John Moss, CEO, Flintfox, commented on the recent appointment: “Chris is an energetic industry leader with an exceptionally strong business background, and I’m delighted to welcome him as our newest Executive team member.

“His background at Microsoft speaks for itself, with years of experience in retail, manufacturing, consumer goods and distribution that provides unique insights into the ongoing challenges and opportunities faced by these sectors. As more of these businesses search for ways to deal with their pricing headaches, Chris has an important role to play in ensuring we offer them a world-class experience with our solutions.”

Visual Method

James McVitie, Managing Director at CCW

James McVitie, Managing Director at CCW

Manchester-based creative production company, Visual Method, announced that its revenue had increased by 300% to over £4m at the start of 2022. The exponential growth is also forecast to continue, with a focus on breaking through the £10m barrier in 2023. Following their growth announcement, Visual Method is set to rebrand as Creative Content Works (CCW) to better reflect their current business proposition.

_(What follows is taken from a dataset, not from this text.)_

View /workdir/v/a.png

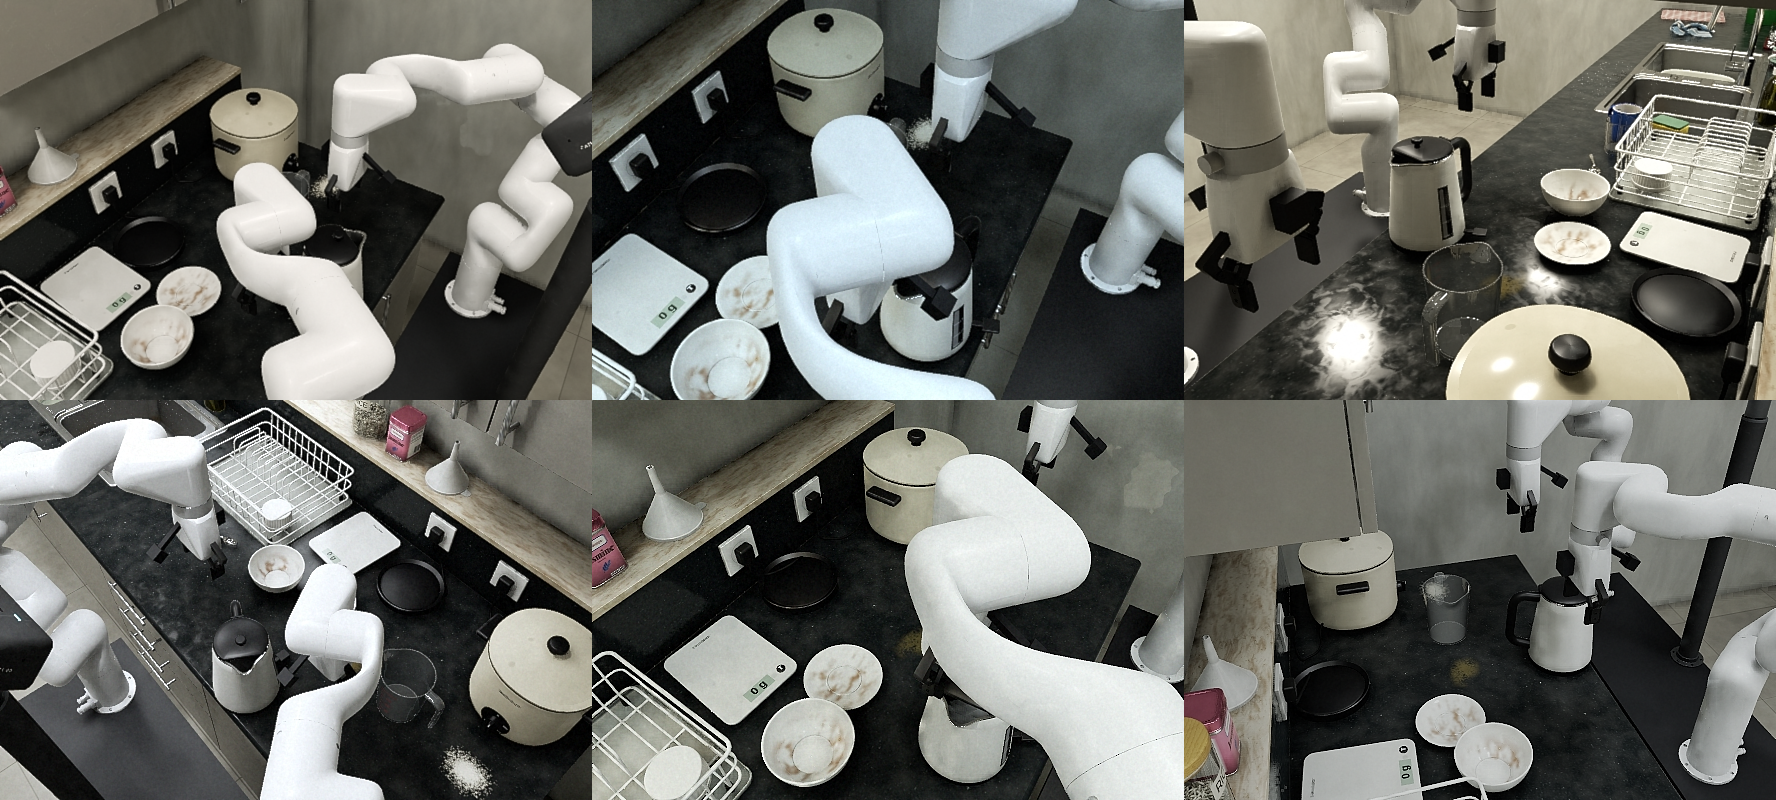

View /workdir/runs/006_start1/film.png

James McVitie, Managing Director at CCW, commented on the company’s recent growth: “Our growth over the past three years comes down to the dedication of the team to innovate and disrupt industry norms. Throughout the pandemic we have helped clients to connect the digital and physical shopping experience, to keep conversion high during times of uncertainty, when in-store purchases weren’t always possible.”

Phoenix Group plc

Long-term savings and retirement business, the Phoenix Group plc, announced its full-year results, which revealed the company generated £1.72bn of cash during the year, maintaining a £5.3bn capital surplus and boosting its solvency ratio from 164% to 180%.

New business long-term cash generation also jumped from £766m to £1,184m. A new dividend policy that raises the prospect of more regular increases in dividends to shareholders was also announced, plus a 3% organic increase in the dividend, taking the payout for FY2021 to 48.9p per share.

Steve Clayton, Fund Manager of the HL Select UK Income Shares fund, which holds a position in Phoenix, commented: “This is a pivotal moment for Phoenix. Ever since the Standard Life acquisition, the group has been talking about “proving the wedge”. The revelation that new business is now more than offsetting the natural decline of the acquired legacy books upon which the group is built shows that the group is now driving its own destiny organically.

“The dividend increases that were announced leaves the stock trading on a very attractive yield of 7.8%. Phoenix’s challenge is now to prove that they can indeed maintain their new business capabilities and support the growth of their dividend into the future.”